Crazy Vibes@CrazyVibes_1

He was paid millions to play a miserable man — and couldn't tell where the character ended and he began. When the creators of House M.D. were casting in 2004, they wanted someone quintessentially American. British actors, they believed, couldn’t pull off the accent convincingly. They weren’t even looking overseas. Thousands of miles away in Namibia, Hugh Laurie was filming a movie and heard about the role. He couldn’t fly to Los Angeles. He couldn’t walk into a polished audition room. So he went into his hotel bathroom — the only space with enough light — propped up a camera, grabbed an umbrella as a cane, and recorded two scenes. He sent the tape, apologizing for how rough it looked. Executive producer Bryan Singer watched it and was captivated. He had no idea Laurie was British. That tape changed everything. The pilot drew seven million viewers. Respectable. Not earth-shattering. But over the following seasons, House became a global phenomenon. Laurie became the most-watched leading man on television, according to Guinness World Records.
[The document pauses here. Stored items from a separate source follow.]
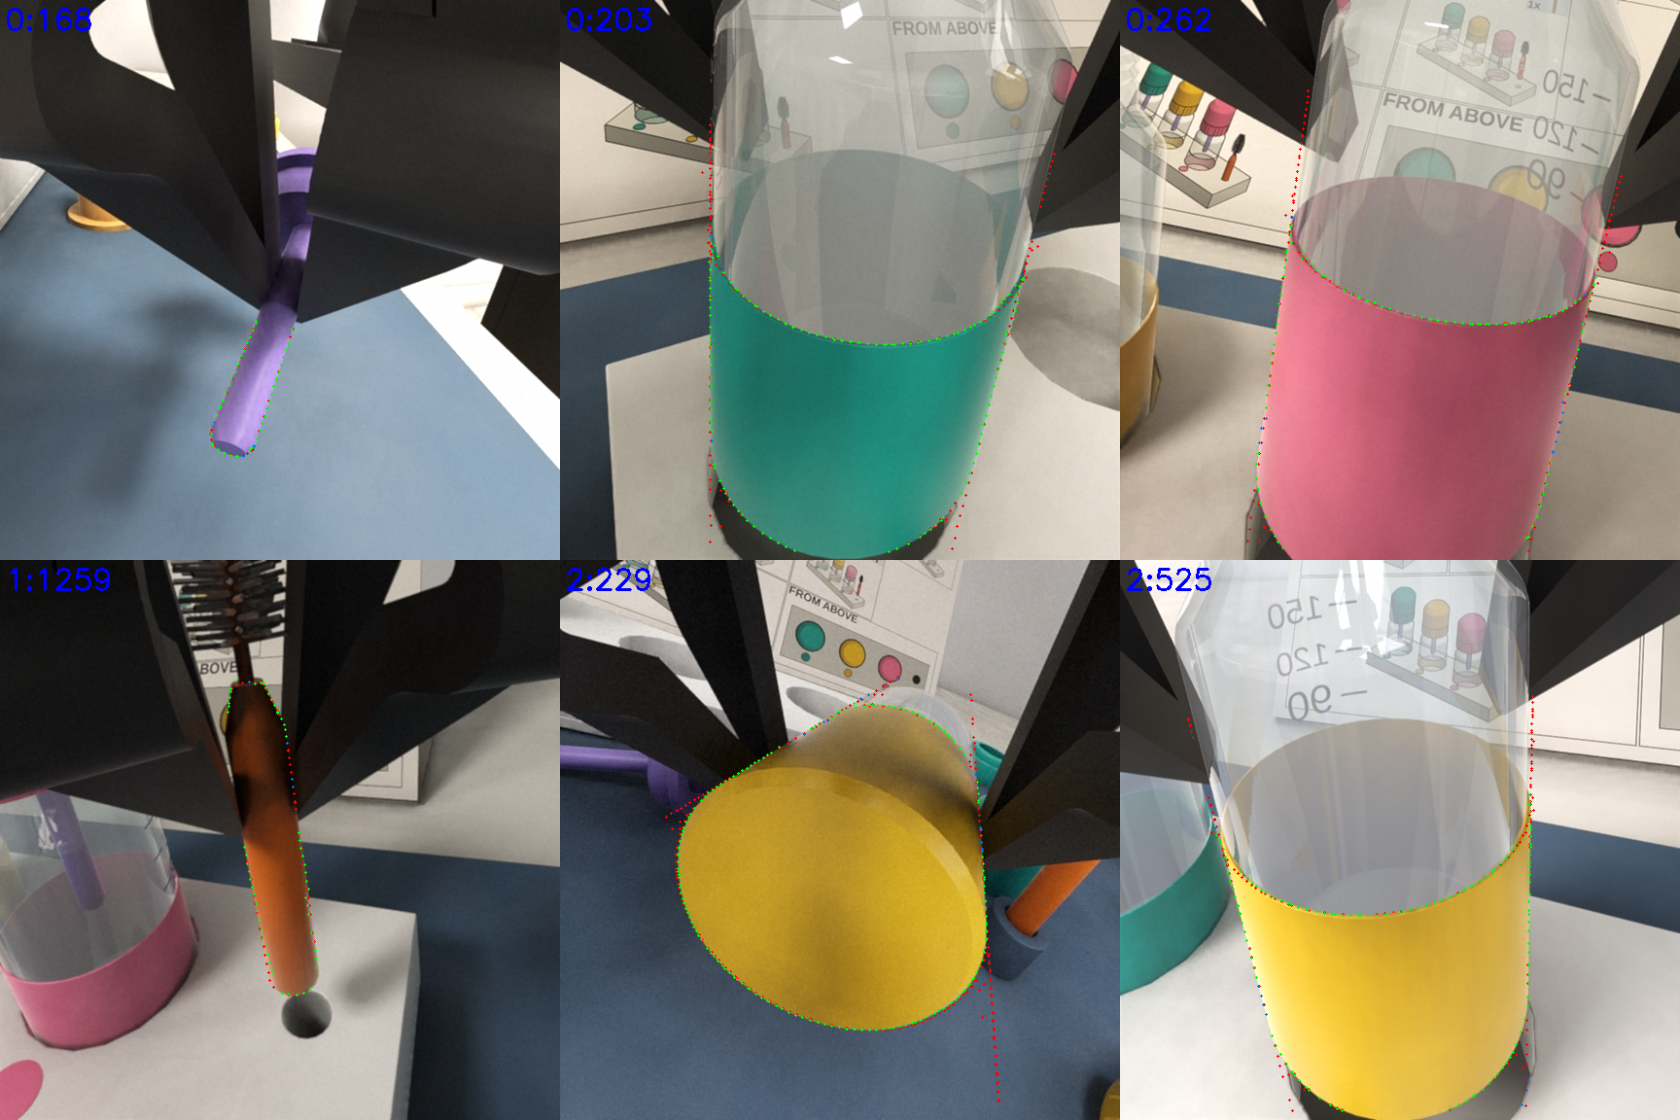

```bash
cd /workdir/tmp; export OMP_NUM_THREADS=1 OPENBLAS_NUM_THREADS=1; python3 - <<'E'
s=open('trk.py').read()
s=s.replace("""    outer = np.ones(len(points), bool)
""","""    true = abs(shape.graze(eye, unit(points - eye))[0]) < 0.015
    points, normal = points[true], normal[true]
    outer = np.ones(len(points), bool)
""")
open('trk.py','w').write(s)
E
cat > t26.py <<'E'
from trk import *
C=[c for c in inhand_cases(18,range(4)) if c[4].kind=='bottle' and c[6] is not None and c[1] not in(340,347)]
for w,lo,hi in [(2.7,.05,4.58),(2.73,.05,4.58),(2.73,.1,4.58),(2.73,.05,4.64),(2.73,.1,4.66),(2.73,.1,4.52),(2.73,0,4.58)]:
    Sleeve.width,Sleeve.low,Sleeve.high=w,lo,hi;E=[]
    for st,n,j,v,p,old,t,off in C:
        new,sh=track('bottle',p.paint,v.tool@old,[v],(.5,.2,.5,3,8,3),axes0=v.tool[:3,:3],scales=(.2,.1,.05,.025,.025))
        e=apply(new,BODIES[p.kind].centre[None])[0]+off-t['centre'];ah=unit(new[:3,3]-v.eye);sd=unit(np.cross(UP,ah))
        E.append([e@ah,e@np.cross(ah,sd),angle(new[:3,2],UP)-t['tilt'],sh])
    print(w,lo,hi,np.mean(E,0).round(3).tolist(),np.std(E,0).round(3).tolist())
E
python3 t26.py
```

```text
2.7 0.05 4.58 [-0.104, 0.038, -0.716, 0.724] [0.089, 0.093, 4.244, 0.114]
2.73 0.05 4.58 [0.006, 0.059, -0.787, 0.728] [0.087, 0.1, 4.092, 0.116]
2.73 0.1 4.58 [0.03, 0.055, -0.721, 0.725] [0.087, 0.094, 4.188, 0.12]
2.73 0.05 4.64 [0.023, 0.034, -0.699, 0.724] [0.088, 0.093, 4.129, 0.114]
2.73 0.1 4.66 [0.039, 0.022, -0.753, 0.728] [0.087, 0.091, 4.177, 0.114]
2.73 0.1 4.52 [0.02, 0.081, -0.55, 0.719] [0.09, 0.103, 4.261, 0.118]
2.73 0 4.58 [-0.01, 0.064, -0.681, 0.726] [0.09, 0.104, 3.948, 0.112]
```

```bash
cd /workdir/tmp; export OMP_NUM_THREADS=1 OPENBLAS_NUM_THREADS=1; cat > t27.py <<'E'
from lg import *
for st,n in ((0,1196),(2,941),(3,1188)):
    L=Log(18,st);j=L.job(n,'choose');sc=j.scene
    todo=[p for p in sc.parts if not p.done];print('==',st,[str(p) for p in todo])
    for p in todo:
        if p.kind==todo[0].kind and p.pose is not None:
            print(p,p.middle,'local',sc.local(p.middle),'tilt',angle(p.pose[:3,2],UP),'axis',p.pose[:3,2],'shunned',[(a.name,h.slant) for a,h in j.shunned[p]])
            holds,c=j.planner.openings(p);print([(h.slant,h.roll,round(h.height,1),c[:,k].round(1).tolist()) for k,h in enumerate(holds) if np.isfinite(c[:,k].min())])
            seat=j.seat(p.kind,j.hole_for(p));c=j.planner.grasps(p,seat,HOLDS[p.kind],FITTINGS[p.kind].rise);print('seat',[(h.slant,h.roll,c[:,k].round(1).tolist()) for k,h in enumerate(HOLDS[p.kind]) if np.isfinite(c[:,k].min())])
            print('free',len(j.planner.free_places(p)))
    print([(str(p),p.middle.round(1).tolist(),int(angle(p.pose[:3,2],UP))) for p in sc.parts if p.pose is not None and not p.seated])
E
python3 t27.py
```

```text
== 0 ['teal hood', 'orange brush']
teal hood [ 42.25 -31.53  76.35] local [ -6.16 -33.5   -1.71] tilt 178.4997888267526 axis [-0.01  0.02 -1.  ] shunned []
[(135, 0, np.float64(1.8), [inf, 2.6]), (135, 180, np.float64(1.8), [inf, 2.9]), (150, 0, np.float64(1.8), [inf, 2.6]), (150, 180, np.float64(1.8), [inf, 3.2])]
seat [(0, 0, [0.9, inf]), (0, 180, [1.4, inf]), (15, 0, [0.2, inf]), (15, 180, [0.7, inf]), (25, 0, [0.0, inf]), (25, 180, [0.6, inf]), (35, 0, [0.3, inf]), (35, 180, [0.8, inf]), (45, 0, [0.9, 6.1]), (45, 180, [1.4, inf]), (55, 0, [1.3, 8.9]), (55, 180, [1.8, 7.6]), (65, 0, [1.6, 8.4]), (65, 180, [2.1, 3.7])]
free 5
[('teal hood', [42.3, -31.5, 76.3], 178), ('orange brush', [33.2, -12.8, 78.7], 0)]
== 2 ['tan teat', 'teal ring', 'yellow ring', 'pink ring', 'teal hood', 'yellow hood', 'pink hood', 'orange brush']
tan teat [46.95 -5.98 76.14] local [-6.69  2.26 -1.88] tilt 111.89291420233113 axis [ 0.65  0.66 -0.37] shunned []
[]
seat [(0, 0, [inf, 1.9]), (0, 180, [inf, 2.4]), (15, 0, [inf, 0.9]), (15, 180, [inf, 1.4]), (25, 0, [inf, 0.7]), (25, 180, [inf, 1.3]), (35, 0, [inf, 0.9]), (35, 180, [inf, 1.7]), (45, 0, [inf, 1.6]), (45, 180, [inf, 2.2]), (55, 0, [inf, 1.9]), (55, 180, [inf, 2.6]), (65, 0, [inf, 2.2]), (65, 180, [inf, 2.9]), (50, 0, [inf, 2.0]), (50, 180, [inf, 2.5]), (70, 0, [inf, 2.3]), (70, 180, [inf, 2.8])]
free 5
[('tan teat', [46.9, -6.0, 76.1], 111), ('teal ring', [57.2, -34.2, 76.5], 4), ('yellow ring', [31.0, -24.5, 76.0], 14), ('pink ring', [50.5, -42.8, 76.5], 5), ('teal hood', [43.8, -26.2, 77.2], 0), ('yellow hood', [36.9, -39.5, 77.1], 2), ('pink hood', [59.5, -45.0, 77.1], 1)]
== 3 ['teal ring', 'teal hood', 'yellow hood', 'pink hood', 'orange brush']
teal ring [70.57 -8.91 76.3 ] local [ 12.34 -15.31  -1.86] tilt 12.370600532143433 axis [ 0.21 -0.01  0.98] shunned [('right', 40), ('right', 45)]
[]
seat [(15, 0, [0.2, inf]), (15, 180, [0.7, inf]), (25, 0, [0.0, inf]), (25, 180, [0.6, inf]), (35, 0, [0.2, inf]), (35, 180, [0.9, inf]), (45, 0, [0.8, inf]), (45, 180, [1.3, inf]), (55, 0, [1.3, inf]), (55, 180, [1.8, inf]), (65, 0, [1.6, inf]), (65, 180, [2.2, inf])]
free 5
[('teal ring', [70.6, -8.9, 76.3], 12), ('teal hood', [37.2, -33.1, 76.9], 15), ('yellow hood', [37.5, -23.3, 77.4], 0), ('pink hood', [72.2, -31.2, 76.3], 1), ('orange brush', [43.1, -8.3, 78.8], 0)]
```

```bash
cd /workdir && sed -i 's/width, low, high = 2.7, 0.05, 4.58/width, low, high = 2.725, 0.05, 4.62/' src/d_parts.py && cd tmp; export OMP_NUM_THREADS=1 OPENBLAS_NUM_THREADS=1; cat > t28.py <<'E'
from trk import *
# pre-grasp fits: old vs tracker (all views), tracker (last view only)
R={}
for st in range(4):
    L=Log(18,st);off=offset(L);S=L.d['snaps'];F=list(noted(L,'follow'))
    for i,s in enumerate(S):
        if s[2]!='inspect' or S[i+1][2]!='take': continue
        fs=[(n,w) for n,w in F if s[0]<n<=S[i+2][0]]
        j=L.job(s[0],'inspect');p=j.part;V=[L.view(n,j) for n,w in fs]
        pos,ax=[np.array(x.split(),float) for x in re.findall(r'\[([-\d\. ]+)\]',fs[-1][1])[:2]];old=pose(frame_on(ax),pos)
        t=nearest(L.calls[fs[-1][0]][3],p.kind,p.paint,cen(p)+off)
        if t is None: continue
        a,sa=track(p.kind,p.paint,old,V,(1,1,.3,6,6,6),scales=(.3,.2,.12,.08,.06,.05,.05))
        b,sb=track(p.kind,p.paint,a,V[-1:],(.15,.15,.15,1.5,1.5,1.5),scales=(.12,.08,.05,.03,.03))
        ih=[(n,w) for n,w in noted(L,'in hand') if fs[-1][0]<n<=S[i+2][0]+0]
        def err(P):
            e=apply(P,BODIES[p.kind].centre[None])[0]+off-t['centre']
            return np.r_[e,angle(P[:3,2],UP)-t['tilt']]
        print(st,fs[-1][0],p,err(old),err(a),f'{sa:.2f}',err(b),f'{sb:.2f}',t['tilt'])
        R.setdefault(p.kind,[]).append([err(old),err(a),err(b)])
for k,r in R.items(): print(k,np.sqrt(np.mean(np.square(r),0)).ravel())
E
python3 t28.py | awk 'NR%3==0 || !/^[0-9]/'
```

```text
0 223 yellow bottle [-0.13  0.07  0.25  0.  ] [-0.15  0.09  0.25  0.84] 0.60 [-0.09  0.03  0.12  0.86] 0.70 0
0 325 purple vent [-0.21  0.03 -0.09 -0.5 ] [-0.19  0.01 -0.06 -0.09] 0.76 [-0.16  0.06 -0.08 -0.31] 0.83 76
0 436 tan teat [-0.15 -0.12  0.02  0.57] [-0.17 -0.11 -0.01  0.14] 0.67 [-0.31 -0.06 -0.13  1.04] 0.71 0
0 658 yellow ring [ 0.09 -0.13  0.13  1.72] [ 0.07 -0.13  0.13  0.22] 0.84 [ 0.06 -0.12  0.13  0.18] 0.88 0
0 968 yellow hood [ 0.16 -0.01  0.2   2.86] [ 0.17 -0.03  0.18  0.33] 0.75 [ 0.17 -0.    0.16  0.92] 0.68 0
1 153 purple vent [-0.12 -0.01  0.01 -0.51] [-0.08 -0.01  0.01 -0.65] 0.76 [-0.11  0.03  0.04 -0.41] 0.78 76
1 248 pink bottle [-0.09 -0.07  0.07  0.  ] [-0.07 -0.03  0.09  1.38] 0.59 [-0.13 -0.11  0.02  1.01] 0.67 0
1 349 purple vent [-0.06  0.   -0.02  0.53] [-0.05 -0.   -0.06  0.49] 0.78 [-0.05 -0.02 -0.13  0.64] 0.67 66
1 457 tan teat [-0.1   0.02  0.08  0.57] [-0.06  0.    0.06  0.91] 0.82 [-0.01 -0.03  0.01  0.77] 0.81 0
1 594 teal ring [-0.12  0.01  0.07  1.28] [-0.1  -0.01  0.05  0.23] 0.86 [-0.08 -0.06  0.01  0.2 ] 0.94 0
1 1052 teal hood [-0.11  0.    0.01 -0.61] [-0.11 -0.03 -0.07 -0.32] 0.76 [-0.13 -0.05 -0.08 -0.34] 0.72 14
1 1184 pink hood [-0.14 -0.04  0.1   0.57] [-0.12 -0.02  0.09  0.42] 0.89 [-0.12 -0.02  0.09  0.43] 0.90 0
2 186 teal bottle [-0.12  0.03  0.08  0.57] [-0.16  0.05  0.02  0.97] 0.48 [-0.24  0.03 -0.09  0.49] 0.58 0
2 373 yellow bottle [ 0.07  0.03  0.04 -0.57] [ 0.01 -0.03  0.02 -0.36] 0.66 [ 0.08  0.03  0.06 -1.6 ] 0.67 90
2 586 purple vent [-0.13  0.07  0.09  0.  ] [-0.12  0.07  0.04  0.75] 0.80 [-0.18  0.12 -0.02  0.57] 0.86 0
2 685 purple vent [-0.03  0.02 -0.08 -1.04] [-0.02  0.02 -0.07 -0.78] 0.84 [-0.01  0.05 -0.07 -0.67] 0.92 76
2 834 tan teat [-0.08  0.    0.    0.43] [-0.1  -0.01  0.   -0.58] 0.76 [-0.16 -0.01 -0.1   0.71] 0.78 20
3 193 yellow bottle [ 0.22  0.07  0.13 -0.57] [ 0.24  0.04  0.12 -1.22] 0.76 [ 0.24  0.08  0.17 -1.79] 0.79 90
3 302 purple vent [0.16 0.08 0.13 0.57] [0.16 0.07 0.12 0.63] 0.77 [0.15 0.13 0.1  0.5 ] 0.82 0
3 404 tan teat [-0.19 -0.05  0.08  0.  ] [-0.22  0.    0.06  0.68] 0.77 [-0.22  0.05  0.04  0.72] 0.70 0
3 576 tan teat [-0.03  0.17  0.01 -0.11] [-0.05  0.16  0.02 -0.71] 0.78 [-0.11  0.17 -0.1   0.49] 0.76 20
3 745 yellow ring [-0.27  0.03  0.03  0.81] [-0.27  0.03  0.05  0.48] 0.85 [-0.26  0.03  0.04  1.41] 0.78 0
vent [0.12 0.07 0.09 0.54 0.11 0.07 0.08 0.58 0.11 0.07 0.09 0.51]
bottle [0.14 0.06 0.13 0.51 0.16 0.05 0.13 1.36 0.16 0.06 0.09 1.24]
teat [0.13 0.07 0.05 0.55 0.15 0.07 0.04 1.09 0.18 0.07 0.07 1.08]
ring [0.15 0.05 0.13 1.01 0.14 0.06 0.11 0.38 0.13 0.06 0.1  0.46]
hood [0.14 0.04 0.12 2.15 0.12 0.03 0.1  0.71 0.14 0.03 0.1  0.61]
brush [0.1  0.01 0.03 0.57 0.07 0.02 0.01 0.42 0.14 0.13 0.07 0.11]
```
What nobody saw was the weight he carried. For eight seasons, Laurie worked sixteen-hour days. He was in nearly every scene. Los Angeles on set, London with his wife and three children — six thousand miles apart for nine months each year. The isolation crept in slowly. Laurie had battled depression since his youth, seeking help in 1996. The relentless schedule made it worse. He described “very, very black days” on set, a feeling of being exposed and trapped. The irony was impossible to ignore. Here was a man grappling with darkness, praised for playing a character defined by misery. The line between Hugh and House blurred with every episode. He kept his American accent between takes. Rode his Triumph Bonneville at dawn, finding brief freedom in speed and air rushing over him. But he never walked away. Eight seasons, 177 episodes. He stayed because it was the role of a lifetime. When House ended in 2012, Laurie stepped back. Music called. He released blues albums, toured with a band, and returned to acting on his terms — smaller, stranger roles, a Golden Globe-winning turn in The Night Manager. He didn’t disappear. He just stopped running on someone else’s clock. Playing House was like carrying a heavy, beautiful stone. You can’t set it down. But you can’t ignore its weight. Sometimes the greatest performances come from people who have lived the pain they portray. Laurie didn’t act misery. He understood it.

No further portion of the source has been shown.